In order to compute the shortest path and directions between cities, we needed to construct a small database of cities and interstate connections. This database consisted of 32 predetermined cities, each of which had at least one interstate connection to another city. Each city was assigned a number 0 through 31. Each time a computation involving a city was made, this number was used to identify the city. Whenever the city needed to be printed, we would use the city number as an index to an array that contained city names. We mapped out each of the connections and stored the information in a one-dimensional character array. The format of the array was as follows:

The array consisted of a set of connections for each city. Each city has one or more connections, which were stacked one next to the other in the array. And each city’s set of connections were stacked one next to the other to form one large array. To access a given city’s set of connections, we stored an array of integers, which stored the starting position for each city in the connection array.

The connection array is structured as follows:

city00 city01 city02 city03 city04
.....
city27 city28 city29 city30 city31

Each city (a multiple of 6 bytes) in the connection array is structured as follows:

connection00 connection01 connection02 connection03
.....

Each connection was represented as a set of 6 characters (bytes):

connecting city interstate direction distance distance distance

  • The connecting city field corresponds to the city number of an adjacent city.
  • The interstate field is the interstate that connects the city to the connecting city.
  • The direction field is the direction to the connecting city.
  • The three distance fields sum up to the total distance between the two cities on the interstate.

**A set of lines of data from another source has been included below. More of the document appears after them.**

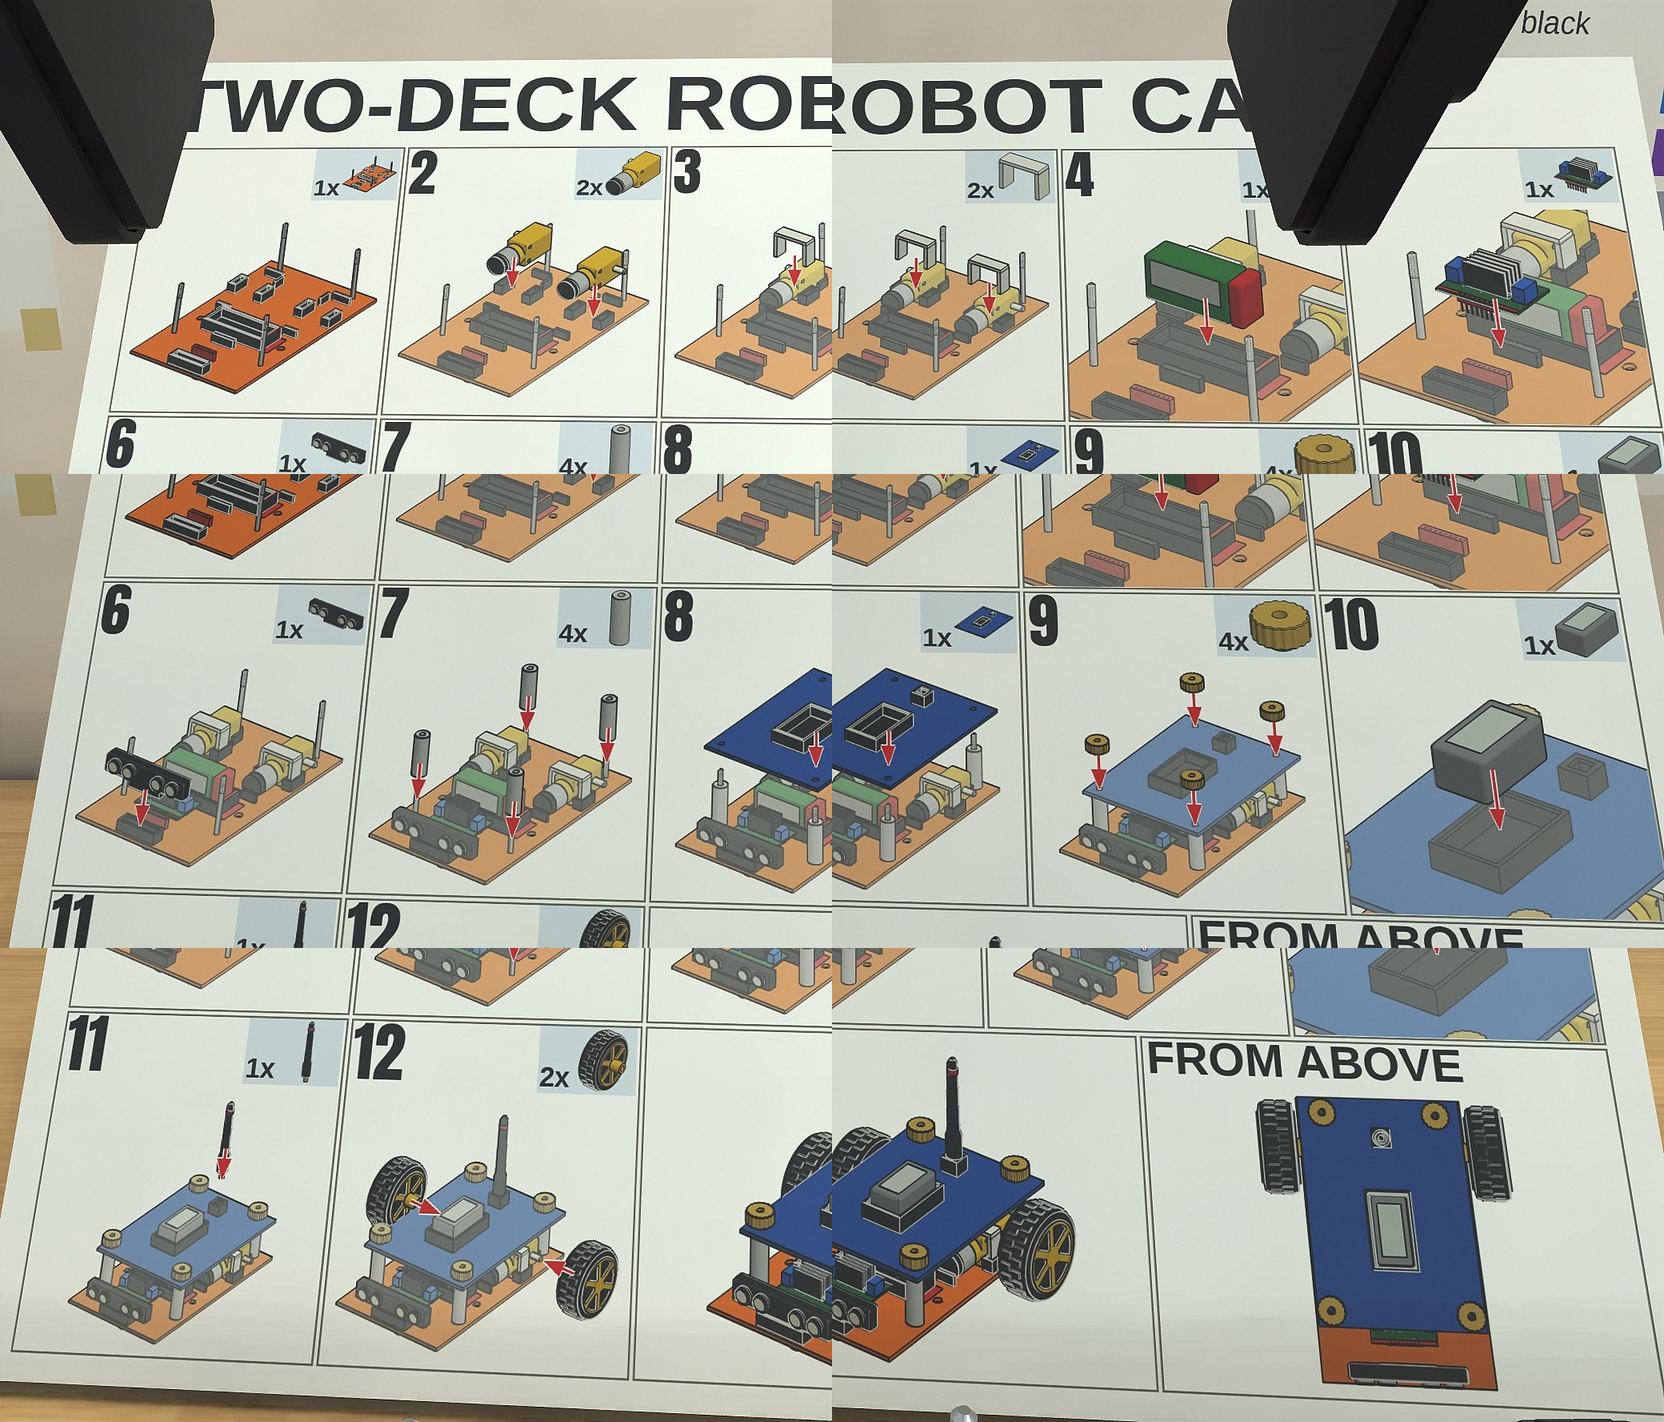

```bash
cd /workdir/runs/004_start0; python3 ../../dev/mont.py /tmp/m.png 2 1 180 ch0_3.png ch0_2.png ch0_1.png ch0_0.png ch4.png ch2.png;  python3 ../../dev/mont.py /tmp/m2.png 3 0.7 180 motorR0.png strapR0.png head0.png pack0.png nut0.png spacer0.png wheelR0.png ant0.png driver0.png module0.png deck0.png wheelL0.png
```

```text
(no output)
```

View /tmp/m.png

The other arrays used in the program were indexed and referenced via city number. These arrays include the latitude and longitude coordinates of each city. For example, the latitude for city00 is stored in latitude[0]. For a complete listing of all city database data, see Appendix.


Algorithm

To compute the directions between cities, we implemented a shortest path algorithm that used our city connection graph. The algorithm that we used was Dijkstra’s Algorithm. This algorithm is an O(n2) algorithm which steps through all the connecting cities and proceeds to compute the shortest path from a departure city to all other cities, including the arrival city. See Appendix for a detailed explanation of Dijkstra’s Algorithm.

To compute the geographical distance between two cities, we used a formula that computes the distance based on the latitude and longitude coordinates of each city. See Appendix for details.